My approach to dieting, and the only thing that was successful for me, was to deal firstly with the mental challenges that were causing me to fail at diets, before I started to implement any sort of strict nutrition regimes or calorie counting.

Firstly, I began to analyze what my normal, day-to-day behavior was with eating so that I could start to address problems. What became quite clear to me was just how much of a binge pattern I had in my day-to-day diet. It would normally start around mid-morning, with perhaps something as innocent as a slice of toast. I’d then move on to a small slice of cake. An hour later, I’d have a bigger slice of cake. Lunch would be a super-sized portion of something comforting and carb-heavy. By the afternoon, I had the ringing alarm bells of ‘diet fail’ going around my head, so by that point I would feel low, feel like a failure, and properly hit the food, eating through several family size bars of chocolate and cookies. In the evening, I would finish off a large dinner with a generous portion of cheesecake.

Before I began this ‘diet, I wrote a food diary similar to what I’ve just written above so that I could reflect on my eating habits. Read my previous paragraph again and ask yourself this: does this sound like you? How out-of-control does this person sound?

To me, this wasn’t the behavior of someone who became overweight through simply eating the wrong thing or just eating too much food; this was the behavior of an addict.
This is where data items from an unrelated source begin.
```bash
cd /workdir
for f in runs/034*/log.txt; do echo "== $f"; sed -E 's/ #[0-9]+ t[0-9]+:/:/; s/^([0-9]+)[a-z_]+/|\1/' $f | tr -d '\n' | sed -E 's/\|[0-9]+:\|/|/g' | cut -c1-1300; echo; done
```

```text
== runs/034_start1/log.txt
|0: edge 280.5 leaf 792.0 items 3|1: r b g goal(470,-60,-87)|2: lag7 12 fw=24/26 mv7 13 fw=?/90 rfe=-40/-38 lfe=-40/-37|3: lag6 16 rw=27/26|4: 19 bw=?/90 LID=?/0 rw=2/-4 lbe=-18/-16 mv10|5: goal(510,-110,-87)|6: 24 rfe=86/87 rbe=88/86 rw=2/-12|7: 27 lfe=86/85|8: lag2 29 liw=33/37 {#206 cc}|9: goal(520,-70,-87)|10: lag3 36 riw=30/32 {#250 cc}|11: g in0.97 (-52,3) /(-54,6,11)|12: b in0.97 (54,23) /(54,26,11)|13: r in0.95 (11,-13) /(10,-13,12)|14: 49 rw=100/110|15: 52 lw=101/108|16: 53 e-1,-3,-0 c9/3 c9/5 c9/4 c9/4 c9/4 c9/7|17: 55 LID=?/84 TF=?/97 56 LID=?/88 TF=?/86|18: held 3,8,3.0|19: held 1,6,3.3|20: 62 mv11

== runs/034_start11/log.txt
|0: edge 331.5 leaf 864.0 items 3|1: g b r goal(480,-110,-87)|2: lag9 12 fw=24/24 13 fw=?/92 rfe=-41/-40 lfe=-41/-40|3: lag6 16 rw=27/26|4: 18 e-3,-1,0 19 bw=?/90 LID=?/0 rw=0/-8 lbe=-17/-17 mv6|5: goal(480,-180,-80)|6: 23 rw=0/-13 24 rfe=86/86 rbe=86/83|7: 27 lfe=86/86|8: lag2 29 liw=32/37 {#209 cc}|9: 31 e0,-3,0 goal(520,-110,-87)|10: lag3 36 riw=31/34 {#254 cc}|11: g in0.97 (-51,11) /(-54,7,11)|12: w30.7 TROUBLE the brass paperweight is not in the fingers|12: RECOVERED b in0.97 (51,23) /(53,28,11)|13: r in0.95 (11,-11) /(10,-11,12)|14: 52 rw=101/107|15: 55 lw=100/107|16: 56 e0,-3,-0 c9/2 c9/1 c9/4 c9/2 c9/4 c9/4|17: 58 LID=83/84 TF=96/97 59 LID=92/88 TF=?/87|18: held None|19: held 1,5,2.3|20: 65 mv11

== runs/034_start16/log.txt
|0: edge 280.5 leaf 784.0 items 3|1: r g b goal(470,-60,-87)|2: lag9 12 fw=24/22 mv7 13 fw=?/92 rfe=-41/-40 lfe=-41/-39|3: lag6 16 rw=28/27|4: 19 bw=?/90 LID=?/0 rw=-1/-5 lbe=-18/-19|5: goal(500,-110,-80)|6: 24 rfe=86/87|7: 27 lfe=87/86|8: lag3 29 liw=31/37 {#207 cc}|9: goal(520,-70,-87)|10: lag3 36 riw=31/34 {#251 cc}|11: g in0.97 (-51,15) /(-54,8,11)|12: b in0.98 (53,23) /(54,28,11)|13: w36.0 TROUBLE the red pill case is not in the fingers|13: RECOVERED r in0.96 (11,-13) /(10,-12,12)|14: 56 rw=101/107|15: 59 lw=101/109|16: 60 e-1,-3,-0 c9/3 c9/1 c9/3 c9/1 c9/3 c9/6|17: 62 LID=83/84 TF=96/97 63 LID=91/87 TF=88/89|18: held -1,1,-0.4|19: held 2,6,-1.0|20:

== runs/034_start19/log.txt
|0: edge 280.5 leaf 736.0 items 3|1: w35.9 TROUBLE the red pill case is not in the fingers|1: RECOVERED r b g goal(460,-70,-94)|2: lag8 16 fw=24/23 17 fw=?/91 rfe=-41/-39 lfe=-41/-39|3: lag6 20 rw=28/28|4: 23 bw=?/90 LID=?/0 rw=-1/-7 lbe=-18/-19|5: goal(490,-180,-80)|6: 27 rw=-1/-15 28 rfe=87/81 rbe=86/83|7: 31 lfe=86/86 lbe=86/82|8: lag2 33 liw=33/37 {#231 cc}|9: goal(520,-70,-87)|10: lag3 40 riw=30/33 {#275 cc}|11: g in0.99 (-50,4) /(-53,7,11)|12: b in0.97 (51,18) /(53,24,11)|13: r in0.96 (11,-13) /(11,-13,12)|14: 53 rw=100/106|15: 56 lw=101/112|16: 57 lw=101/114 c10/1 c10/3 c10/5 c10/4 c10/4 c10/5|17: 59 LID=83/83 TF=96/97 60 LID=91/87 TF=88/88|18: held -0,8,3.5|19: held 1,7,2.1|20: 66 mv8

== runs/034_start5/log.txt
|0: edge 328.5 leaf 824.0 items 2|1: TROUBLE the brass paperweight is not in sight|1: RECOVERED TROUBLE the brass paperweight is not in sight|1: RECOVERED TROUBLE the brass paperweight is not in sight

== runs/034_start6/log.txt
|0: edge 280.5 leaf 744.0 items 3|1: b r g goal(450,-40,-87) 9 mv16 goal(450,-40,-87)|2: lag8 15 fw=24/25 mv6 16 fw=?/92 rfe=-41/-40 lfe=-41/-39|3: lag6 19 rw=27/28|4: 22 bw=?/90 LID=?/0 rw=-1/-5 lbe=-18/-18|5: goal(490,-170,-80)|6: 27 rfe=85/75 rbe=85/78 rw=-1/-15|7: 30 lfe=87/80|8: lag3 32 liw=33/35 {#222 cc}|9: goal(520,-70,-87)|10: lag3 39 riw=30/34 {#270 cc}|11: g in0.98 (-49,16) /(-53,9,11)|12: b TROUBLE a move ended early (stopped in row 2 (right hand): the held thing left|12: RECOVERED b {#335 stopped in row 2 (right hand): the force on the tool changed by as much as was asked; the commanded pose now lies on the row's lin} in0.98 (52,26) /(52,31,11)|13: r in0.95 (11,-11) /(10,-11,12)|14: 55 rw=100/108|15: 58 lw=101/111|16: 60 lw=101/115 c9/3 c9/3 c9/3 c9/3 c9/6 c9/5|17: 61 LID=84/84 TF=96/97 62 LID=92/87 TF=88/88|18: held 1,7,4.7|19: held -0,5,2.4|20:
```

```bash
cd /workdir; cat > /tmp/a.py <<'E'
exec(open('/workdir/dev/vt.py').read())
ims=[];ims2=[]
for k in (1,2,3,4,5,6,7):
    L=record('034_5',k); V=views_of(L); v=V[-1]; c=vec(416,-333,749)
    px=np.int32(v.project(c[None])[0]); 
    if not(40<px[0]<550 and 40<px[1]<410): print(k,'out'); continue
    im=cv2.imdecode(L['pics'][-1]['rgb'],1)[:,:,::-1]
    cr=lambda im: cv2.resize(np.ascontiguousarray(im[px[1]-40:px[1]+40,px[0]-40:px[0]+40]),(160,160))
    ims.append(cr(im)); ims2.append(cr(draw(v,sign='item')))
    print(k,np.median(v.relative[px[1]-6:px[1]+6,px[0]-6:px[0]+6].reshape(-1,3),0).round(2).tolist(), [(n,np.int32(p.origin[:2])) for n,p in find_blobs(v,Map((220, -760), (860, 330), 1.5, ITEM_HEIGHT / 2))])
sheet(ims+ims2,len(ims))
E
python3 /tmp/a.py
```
So it became clear to me that simply going on a diet and restricting my food without addressing the underlying issues was just never going to work. My history proves this; I’ve been on hundreds of diets over the past 24 years and my weight has gradually crept up year after year.

Addressing the addiction

When it came to my success this time in losing weight, you could say that the stars were aligned. Because my growing realization that I was exhibiting the behavior of an addict coincided with a growing number of news reports in the press about the dangers of sugar.

Sugar, of course, has always been my weakness. I am a self-confessed sweet tooth. I’m the person who feels cheated if they leave a restaurant without dessert. I am the person who seeks solace in chocolate when I’ve had a tough day. I’m the person who can’t open a packet of cookies without finishing them all in one sitting.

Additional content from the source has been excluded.